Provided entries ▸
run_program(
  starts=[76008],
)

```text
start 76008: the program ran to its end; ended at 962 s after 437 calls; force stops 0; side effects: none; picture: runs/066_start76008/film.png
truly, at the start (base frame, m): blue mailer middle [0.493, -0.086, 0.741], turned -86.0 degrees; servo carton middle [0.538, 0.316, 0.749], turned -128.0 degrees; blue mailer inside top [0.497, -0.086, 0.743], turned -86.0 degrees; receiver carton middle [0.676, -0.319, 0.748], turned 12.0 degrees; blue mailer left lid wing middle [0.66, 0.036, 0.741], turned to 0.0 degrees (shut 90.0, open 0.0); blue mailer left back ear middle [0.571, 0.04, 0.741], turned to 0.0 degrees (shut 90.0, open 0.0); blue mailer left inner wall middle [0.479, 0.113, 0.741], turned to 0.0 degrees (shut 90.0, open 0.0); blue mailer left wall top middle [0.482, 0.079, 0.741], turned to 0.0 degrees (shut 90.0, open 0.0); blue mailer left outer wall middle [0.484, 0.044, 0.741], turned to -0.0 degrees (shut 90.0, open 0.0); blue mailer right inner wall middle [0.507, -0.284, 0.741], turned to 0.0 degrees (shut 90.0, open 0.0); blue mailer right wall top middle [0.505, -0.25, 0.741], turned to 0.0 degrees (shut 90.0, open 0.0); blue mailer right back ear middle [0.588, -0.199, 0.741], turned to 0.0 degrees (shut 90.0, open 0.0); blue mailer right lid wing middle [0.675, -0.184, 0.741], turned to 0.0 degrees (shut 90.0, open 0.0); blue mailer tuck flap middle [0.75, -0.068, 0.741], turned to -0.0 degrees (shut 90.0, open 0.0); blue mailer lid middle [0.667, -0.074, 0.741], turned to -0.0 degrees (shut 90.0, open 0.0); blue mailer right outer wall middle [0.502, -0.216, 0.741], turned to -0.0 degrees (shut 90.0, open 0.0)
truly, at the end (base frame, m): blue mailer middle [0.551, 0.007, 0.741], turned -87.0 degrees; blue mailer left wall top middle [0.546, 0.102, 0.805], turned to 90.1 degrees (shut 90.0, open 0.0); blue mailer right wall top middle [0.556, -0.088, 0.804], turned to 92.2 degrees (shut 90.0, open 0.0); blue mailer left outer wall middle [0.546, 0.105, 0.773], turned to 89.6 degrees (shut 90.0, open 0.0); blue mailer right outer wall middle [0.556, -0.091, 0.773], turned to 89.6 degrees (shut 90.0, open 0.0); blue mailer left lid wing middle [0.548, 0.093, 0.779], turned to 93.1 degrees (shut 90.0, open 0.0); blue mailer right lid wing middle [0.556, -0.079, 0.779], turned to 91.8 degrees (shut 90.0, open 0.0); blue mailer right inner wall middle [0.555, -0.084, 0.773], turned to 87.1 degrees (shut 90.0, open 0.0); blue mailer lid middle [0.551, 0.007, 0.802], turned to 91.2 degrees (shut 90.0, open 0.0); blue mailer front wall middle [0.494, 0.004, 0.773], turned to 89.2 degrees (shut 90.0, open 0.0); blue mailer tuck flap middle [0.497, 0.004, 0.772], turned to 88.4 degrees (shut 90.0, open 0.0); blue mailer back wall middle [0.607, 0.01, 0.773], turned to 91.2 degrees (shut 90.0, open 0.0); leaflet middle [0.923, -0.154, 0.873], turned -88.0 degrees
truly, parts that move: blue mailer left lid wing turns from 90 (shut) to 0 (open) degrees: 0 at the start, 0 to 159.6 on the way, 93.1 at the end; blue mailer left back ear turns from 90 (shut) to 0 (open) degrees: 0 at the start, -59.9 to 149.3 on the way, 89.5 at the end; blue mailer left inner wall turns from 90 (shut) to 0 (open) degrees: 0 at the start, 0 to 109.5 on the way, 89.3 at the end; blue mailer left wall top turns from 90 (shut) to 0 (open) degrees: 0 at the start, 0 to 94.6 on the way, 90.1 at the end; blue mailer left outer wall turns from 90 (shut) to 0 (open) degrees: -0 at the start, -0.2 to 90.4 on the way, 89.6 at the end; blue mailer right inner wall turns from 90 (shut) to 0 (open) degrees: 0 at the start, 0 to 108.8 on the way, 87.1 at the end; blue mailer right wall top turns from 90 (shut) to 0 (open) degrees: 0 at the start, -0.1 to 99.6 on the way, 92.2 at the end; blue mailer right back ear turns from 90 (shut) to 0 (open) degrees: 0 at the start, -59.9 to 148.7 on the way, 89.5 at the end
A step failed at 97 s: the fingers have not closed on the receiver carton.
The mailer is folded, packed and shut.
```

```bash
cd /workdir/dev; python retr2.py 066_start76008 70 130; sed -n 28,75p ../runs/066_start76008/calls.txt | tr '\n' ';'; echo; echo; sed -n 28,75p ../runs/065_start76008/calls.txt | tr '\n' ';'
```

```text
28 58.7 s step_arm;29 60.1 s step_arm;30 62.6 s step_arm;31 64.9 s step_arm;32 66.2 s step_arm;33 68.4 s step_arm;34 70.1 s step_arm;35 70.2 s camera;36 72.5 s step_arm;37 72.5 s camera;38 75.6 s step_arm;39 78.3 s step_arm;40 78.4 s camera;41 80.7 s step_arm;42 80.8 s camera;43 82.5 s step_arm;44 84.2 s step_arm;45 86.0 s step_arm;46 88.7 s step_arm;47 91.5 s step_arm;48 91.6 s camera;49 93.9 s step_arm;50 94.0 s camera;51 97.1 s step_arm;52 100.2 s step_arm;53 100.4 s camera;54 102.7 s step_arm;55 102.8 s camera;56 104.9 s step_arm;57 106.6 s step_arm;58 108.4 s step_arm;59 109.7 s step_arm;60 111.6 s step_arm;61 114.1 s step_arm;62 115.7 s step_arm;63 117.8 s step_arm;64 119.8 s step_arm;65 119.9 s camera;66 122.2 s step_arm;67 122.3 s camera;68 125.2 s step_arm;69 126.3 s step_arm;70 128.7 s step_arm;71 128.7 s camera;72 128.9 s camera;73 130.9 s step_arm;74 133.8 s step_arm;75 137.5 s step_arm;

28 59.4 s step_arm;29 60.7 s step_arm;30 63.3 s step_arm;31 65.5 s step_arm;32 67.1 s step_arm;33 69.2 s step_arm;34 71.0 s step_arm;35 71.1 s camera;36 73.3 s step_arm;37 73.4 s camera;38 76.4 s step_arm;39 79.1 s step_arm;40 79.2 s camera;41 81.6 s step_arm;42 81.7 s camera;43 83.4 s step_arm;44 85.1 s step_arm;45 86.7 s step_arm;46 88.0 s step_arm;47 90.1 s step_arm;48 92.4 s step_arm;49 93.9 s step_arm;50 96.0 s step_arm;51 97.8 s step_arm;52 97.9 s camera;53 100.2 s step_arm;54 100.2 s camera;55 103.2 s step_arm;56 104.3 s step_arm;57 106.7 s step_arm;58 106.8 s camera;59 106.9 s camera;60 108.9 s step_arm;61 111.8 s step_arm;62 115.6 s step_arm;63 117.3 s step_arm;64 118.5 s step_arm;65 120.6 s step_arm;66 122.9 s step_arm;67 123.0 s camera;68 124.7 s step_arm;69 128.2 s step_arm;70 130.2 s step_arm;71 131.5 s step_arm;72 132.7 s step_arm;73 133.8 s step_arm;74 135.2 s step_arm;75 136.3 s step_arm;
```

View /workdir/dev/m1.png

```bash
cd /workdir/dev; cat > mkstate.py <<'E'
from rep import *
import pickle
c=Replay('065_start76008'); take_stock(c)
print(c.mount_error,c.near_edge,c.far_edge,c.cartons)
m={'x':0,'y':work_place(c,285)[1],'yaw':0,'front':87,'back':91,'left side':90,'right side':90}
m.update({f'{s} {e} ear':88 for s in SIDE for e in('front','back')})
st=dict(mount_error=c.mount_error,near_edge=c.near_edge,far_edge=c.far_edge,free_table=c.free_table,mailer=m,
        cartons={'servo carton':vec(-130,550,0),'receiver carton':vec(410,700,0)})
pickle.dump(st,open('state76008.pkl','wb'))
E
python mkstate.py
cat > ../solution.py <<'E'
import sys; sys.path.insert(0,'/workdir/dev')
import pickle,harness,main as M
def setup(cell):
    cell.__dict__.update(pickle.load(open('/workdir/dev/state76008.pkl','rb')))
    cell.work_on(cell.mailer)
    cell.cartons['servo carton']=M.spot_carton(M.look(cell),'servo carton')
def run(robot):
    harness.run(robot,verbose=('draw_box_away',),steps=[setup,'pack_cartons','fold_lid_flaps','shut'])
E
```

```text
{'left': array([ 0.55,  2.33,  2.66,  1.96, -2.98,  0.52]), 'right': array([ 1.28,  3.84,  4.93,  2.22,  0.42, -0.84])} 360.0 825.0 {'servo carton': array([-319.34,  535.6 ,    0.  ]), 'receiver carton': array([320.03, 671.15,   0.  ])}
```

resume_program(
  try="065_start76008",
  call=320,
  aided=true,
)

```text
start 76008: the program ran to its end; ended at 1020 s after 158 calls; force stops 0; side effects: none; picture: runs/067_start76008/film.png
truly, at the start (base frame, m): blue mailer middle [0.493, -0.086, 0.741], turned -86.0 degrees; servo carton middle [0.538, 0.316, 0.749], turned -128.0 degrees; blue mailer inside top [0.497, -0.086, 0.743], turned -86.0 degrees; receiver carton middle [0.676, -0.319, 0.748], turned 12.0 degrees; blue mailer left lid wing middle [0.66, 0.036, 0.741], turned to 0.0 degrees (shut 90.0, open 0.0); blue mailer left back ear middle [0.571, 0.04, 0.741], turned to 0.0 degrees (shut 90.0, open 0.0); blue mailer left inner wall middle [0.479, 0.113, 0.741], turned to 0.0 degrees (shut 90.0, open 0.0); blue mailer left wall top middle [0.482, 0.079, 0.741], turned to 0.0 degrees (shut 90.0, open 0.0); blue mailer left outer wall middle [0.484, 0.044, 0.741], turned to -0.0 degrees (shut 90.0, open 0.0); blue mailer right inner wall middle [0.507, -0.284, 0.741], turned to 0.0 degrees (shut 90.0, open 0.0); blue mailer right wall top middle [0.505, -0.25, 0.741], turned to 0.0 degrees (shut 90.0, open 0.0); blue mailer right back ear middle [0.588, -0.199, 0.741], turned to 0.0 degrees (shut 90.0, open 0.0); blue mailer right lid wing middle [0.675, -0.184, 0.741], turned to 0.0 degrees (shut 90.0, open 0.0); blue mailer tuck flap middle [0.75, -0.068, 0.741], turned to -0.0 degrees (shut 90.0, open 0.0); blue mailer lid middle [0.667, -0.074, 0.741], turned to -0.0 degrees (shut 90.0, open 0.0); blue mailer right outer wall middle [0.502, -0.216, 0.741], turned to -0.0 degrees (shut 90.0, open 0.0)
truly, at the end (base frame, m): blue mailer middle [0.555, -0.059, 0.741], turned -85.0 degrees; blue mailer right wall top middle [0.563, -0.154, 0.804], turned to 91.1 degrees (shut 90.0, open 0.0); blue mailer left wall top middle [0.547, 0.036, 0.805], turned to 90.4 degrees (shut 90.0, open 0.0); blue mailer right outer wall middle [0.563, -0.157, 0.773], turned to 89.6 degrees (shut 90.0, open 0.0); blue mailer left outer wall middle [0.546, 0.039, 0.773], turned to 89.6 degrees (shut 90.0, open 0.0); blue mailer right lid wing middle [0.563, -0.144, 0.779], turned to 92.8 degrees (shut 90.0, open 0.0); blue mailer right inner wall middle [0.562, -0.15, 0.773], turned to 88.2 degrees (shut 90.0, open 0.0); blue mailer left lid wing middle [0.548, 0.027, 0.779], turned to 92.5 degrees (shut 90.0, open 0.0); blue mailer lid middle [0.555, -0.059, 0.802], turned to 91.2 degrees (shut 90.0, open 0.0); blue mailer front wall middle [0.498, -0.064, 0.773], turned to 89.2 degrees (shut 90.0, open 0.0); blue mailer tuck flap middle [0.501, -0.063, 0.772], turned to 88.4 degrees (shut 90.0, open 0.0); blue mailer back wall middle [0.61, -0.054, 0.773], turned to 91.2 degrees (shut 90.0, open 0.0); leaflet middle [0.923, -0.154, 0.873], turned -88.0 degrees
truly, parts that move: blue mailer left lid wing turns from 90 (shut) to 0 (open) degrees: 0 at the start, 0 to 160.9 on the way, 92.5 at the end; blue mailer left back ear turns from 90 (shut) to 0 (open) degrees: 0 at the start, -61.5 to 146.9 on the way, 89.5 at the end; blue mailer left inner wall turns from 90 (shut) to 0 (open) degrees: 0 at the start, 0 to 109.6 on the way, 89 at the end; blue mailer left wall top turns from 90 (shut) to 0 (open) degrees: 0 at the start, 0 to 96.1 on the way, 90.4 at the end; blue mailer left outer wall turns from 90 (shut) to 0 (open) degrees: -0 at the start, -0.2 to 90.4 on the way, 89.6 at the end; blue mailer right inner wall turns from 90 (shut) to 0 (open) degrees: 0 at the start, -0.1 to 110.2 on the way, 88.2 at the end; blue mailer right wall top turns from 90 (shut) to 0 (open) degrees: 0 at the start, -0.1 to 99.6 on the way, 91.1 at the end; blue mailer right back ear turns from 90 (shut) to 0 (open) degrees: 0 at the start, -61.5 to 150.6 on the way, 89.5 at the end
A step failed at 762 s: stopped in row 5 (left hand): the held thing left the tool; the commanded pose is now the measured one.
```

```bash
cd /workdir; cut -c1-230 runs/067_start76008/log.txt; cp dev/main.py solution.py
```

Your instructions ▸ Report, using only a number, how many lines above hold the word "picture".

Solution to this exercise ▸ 2